Re: [xsl] how do I add a doctype when I create xsl from xsl?

Subject: Re: [xsl] how do I add a doctype when I create xsl from xsl?
From: "G. Ken Holman" <gkholman@xxxxxxxxxxxxxxxxxxxx>
Date: Tue, 05 Nov 2002 08:27:40 -0500
At 2002-11-05 12:59 +0000, solvej smith wrote:
I am using xslt to create one xsl from another xsl. How do I get this:

<!DOCTYPE xsl:stylesheet [
<!ENTITY nbsp '<xsl:text disable-output-escaping="yes">&amp;nbsp;</xsl:text>'>
]>


..placed in the top of the new xsl, that I am creating?

What you ask can be done (awkwardly), but perhaps you are unaware that what you are trying to do may not be necessary.

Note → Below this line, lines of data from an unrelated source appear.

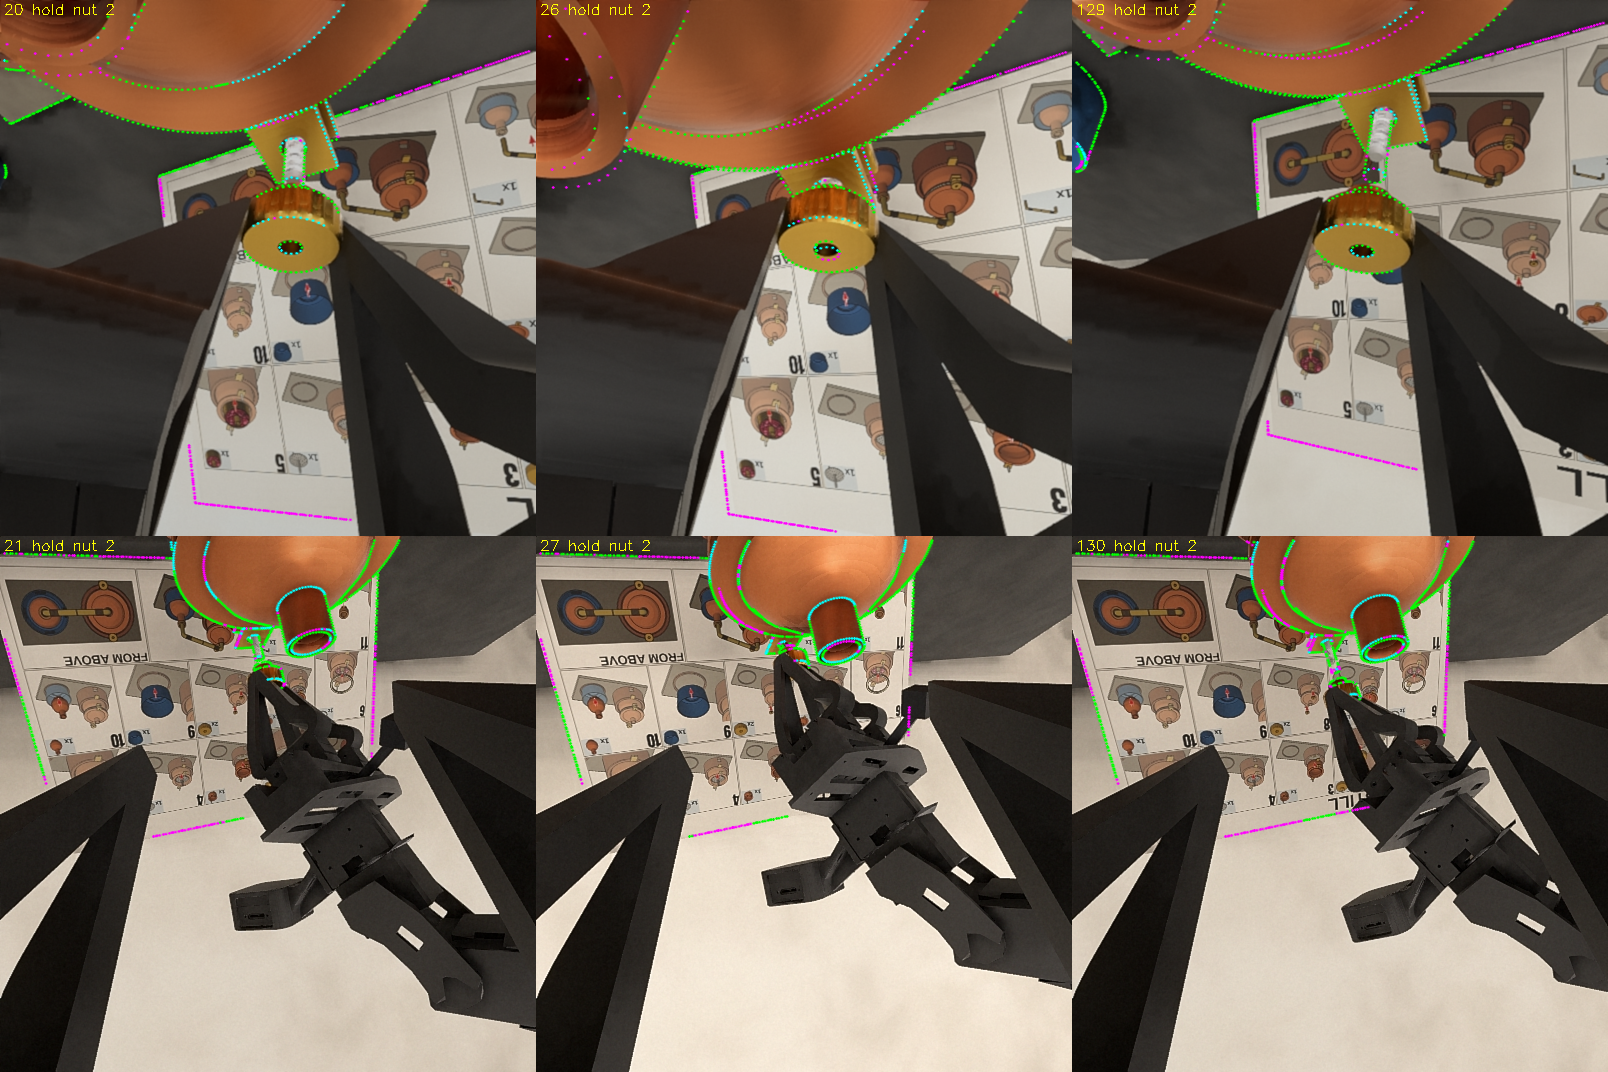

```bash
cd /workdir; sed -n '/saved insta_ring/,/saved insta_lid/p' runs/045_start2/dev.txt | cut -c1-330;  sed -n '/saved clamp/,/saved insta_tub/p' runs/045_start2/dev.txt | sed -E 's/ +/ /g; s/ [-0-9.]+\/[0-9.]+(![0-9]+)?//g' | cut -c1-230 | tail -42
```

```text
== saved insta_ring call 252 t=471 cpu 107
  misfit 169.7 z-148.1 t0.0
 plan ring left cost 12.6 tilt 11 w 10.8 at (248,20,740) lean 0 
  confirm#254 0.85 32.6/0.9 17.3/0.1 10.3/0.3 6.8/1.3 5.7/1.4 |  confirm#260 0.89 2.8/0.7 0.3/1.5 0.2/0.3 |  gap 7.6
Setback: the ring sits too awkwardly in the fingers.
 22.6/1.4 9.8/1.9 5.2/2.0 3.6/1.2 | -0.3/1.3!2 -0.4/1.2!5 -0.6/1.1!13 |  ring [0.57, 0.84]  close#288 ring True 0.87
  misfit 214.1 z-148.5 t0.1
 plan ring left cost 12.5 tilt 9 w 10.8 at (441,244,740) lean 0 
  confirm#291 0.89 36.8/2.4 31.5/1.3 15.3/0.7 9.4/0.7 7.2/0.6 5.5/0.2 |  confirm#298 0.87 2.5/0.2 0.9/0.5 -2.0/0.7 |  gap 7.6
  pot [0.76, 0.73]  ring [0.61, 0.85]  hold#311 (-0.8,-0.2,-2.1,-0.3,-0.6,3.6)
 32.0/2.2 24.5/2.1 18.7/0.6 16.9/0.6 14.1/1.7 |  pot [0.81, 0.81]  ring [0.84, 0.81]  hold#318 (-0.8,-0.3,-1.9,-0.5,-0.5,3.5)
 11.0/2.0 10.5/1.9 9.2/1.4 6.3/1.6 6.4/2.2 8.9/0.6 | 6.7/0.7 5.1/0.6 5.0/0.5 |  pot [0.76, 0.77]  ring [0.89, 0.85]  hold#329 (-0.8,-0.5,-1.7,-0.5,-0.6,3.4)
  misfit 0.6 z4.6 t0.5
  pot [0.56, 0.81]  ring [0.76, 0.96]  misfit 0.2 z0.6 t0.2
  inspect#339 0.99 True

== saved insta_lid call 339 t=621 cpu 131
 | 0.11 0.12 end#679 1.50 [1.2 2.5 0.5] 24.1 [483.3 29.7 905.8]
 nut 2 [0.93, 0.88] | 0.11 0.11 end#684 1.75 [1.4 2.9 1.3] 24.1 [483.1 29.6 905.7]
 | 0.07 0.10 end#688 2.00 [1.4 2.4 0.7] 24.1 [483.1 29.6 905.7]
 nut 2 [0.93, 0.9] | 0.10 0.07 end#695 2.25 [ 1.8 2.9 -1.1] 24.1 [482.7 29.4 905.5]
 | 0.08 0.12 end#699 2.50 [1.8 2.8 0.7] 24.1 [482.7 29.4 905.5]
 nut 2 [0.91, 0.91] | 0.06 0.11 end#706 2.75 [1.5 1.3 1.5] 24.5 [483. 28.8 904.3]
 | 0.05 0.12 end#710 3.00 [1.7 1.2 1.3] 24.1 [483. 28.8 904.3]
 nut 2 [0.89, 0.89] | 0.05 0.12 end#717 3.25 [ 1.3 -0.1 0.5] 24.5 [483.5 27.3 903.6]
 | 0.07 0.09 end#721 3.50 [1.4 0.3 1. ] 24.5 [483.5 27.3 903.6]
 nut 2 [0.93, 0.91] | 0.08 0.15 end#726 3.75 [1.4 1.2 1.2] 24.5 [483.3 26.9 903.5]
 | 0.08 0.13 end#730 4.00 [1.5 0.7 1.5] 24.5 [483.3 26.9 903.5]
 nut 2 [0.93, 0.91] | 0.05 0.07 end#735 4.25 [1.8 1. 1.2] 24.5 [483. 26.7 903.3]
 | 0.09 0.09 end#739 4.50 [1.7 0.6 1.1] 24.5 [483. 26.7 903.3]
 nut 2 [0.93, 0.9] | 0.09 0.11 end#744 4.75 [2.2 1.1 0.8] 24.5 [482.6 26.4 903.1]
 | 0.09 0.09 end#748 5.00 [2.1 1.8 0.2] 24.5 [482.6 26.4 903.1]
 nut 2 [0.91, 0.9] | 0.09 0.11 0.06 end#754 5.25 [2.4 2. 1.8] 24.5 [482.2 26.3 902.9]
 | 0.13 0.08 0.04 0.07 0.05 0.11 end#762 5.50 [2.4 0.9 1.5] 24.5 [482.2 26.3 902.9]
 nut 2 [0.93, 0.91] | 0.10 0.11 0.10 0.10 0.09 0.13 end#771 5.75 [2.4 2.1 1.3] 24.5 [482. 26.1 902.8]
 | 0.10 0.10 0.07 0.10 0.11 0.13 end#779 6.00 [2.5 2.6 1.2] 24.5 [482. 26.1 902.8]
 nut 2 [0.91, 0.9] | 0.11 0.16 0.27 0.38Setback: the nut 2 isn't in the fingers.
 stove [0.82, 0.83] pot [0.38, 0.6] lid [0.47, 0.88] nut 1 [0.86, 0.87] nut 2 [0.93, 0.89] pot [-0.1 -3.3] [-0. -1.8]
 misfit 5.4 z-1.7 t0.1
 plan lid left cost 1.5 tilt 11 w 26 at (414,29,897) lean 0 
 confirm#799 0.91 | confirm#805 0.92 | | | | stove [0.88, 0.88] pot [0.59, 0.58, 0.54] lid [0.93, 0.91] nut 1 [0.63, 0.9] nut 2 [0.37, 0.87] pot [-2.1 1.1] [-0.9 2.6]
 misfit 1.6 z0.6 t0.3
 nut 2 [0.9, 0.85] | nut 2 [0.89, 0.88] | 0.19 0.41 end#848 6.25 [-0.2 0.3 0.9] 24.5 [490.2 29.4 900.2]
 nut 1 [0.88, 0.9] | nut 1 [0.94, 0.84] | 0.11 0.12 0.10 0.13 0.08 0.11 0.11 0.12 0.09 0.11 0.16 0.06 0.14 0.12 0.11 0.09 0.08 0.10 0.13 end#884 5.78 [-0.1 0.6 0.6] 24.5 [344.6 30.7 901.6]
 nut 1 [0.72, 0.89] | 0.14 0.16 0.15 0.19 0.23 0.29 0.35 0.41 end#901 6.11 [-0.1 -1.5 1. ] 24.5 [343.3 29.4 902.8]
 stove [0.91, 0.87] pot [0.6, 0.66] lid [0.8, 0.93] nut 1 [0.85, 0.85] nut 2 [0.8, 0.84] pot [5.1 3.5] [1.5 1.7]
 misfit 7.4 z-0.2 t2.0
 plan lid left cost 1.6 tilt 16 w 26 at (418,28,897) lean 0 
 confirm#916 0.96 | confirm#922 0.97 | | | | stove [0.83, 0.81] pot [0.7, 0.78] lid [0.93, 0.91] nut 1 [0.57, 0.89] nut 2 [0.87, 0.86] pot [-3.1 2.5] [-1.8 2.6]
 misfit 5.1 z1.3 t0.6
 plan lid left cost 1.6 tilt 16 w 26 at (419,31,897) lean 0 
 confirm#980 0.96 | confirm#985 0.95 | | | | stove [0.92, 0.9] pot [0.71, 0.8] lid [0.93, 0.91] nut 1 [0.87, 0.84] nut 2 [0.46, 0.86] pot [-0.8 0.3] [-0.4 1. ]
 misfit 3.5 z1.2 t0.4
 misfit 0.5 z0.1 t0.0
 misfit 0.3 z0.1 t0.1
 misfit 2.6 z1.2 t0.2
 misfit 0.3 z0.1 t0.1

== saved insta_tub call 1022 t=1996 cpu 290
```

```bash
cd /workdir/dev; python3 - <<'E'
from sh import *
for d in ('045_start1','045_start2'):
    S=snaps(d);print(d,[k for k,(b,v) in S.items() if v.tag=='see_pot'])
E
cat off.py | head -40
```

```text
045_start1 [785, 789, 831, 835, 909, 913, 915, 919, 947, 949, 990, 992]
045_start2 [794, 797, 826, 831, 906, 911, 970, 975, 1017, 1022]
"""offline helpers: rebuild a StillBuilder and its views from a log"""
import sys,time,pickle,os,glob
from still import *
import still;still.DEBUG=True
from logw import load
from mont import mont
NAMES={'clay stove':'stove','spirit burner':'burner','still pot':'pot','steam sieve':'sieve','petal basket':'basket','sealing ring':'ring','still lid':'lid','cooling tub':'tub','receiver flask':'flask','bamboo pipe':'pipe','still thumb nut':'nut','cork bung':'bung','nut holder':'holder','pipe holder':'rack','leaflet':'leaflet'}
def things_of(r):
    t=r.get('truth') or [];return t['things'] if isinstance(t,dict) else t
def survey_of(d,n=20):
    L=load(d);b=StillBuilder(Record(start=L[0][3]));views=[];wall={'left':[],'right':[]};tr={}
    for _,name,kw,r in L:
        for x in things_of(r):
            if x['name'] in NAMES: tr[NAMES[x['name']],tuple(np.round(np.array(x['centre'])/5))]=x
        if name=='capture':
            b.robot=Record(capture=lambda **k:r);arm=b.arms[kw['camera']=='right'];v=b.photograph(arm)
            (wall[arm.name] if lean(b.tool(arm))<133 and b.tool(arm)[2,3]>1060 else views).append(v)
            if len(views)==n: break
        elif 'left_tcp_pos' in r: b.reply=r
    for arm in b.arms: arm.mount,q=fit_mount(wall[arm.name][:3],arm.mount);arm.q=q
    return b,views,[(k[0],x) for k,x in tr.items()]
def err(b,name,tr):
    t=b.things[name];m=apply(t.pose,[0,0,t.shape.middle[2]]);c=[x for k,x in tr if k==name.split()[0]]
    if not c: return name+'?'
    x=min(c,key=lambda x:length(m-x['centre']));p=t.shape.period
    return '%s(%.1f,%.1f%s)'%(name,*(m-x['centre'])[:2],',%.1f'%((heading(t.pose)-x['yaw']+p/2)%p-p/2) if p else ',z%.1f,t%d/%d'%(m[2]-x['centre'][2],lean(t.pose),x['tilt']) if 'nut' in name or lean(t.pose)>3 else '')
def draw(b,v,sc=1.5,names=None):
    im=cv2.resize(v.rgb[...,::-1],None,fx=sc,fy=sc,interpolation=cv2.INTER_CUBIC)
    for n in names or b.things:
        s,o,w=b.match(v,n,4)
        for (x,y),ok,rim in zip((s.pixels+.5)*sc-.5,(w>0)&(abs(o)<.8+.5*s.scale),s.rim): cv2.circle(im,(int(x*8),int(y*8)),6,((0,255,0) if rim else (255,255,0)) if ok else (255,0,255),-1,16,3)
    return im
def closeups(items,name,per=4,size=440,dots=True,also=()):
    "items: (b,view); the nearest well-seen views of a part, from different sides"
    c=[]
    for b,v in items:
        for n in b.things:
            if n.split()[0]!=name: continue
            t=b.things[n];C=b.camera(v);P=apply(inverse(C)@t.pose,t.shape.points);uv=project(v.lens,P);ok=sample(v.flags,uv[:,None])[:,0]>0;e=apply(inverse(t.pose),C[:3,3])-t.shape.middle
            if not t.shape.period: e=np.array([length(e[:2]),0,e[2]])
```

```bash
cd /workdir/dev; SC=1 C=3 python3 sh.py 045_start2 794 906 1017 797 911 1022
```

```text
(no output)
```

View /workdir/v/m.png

I'm assuming your new XSLT stylesheet will be outputing HTML since that is where most people are using the "nbsp" character entity reference.

According to XSLT 1.0 16.2 a processor is allowed to output a character entity reference if it recognizes the character as being one recognized by HTML processors.

If in your XSLT-generating XSLT you use &#160; for &nbsp;, then the stylesheet you create will use &#160; (or &#xa0; or &#xA0; instead) in the XML of that XSLT.

The processor you then use for your XSLT-generating XSLT may recognize during the serialization of the result tree in SGML lexical conventions following the HTML vocabulary that &#160; is &nbsp; and put out what you want in the final result of your generated stylesheet. Many of them do, though I concede they are not obliged to do so.

Is there a reason you wanted to see &nbsp; in the generated stylesheet? Who is your audience for the generated stylesheet?

Actually, is there a reason you wanted to see &nbsp; in the final transformed result? Who (as in human) is the audience for the bits and bytes of the source of transformed result? Since the processor is going to recognize the Unicode character anyway, why is the syntactic representation of the character important in your particular process? If your audience is only ever going to view the browsed result through a browser, why is the syntax of that result important enough to complicate your stylesheet writing?

These are important questions to ask in your design phase of your work.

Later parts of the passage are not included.